According to Rudolf Clausius, who established the first and second laws of thermodynamics, the energy of the universe is a constant, and the entropy of the universe tends toward a maximum.5...The universe was initially in a highly energized uniform state, essentially void of information, and has since become extremely complex with an enormous amount of stored information, thus reflecting a lower information entropy but at the same time a higher heat entropy.

The second law of thermodynamics, as interpreted by some, dictates that the universe is moving irreversibly toward increasing decay and disorder. Heat results in increased molecular motion, and as moving molecules collide with each other they are knocked out of their expected course into random paths. As molecular collisions continue, there is an increased randomness, moving the universe toward chaos. It has been postulated that this will eventually result in heat death of the universe, with the production of a tepid, homogenous soup of random atoms and molecules.6...If the law of entropy was the only force acting upon matter within the universe, then this outcome would seem to follow.

The heat death hypothesis, however, does not fit well with more current thinking, since the universe seems to be gaining in information and complexity. Entropy is occurring as originally conceived from the standpoint that isotopes are disintegrating and objects are giving up heat and energy; however, rather than systems becoming more random as they approach equilibrium, they are moving toward a state of higher complexity. The universe began in a state of high equilibrium and total chaos and is becoming increasingly more organized. I perceive a universe, as do many others, that is continually becoming more materially and physically complex. It is relying heavily on the entropic process to allow this to occur.

With the expansion of space, there is more room for energy to entropically dissipate, thus allowing matter to continuously congeal into more complex forms. Material forms are also continuously breaking down through the entropic process, but in time they once again reorganize into more highly complex physical structures. Through the evolutionary process, macroscopic structures undergo entropy with the breakdown of macroscopic information into microscopic information. The breakdown products, as they are reorganized into more highly organized complex forms, result in a continual net gain of useful information within each separate isolated open system.

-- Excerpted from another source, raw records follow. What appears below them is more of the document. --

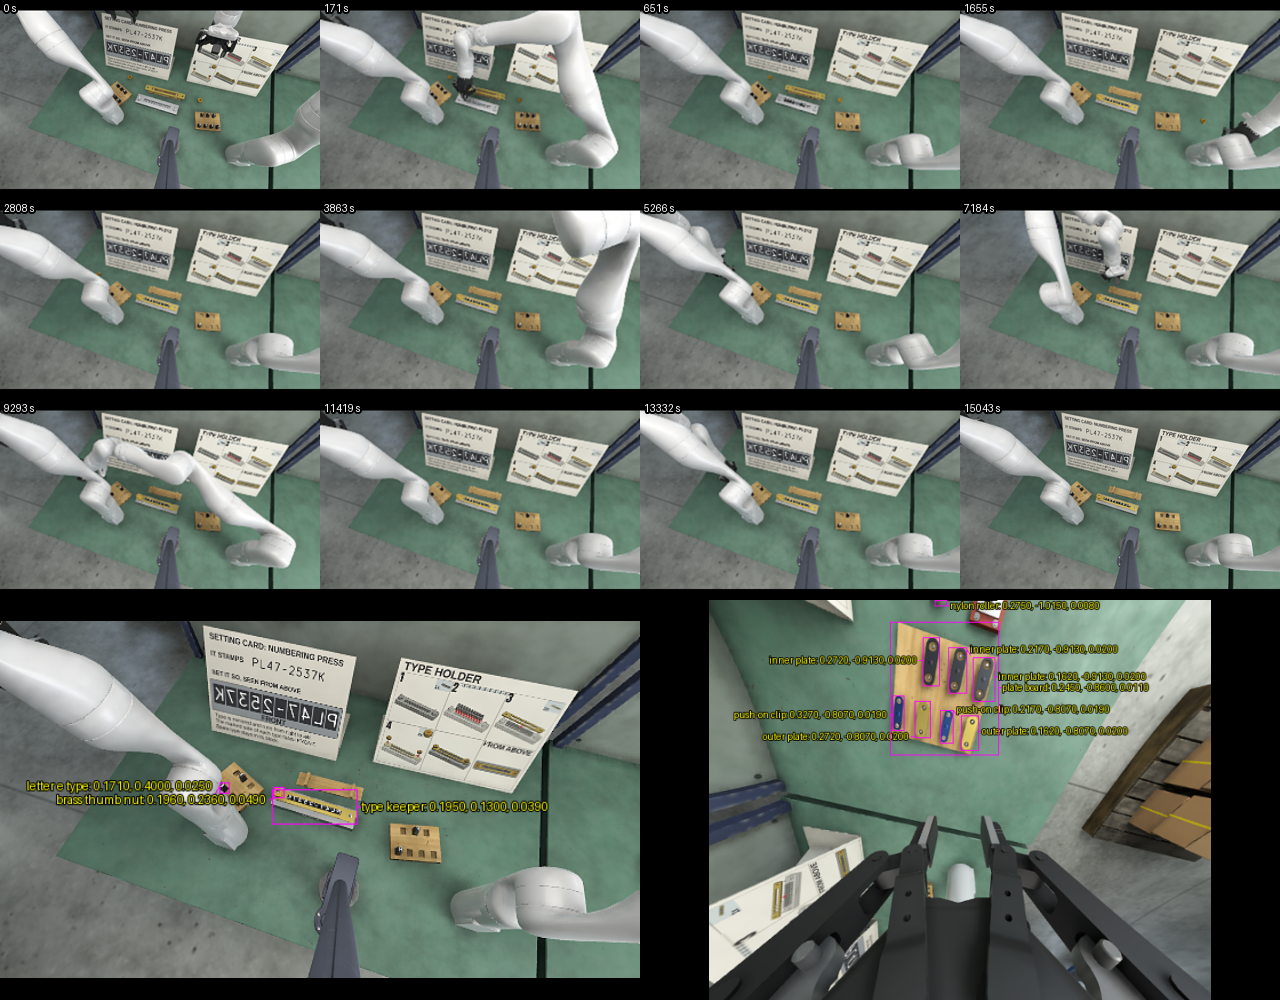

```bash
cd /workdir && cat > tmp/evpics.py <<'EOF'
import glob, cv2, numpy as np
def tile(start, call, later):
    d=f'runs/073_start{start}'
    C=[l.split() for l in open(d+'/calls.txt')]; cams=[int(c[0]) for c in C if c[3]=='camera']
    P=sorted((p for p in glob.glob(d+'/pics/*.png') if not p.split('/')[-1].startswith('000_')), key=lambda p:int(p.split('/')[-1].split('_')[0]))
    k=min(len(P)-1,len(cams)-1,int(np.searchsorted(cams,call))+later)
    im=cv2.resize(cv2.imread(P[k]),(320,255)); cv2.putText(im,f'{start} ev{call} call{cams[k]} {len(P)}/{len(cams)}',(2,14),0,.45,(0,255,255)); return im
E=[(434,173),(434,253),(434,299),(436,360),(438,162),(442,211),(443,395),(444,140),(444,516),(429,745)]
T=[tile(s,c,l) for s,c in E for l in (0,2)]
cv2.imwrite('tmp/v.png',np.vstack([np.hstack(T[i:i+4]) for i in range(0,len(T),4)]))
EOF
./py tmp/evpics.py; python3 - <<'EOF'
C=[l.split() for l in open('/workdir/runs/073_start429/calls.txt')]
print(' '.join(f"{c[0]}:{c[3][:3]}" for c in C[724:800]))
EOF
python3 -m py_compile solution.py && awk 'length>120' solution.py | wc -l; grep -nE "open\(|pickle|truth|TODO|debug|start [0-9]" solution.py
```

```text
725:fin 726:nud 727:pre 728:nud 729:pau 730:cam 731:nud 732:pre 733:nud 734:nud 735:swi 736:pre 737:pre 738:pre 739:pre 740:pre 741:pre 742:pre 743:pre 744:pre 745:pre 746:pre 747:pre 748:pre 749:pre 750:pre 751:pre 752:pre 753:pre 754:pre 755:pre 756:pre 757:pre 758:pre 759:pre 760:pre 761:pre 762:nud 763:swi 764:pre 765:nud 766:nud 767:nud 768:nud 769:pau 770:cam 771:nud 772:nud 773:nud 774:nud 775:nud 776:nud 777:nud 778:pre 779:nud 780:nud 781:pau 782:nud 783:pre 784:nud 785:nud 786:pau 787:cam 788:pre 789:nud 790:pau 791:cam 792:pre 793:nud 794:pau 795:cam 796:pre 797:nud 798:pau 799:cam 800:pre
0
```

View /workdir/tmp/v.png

Even though stars, as well as our earth, are involved in the heat entropic process, they are also concurrently gaining in information. As stars convert hydrogen to helium and then into heavier elements, a great deal of energy is being released so that heat entropy is occurring; however, each star is nevertheless gaining in information at the same time. The earth likewise is undergoing heat entropy as its central core gradually cools, and as rocks fragment and isotopes decay; however, it is also gaining in information. The earth today is a much more ordered system, richer in information, than when compared to the time of its origin. The earth during its entire evolutionary process has continuously gained in information. The universe as a whole, although it is undergoing heat entropy as energy is being dissipated, is also continually gaining in information.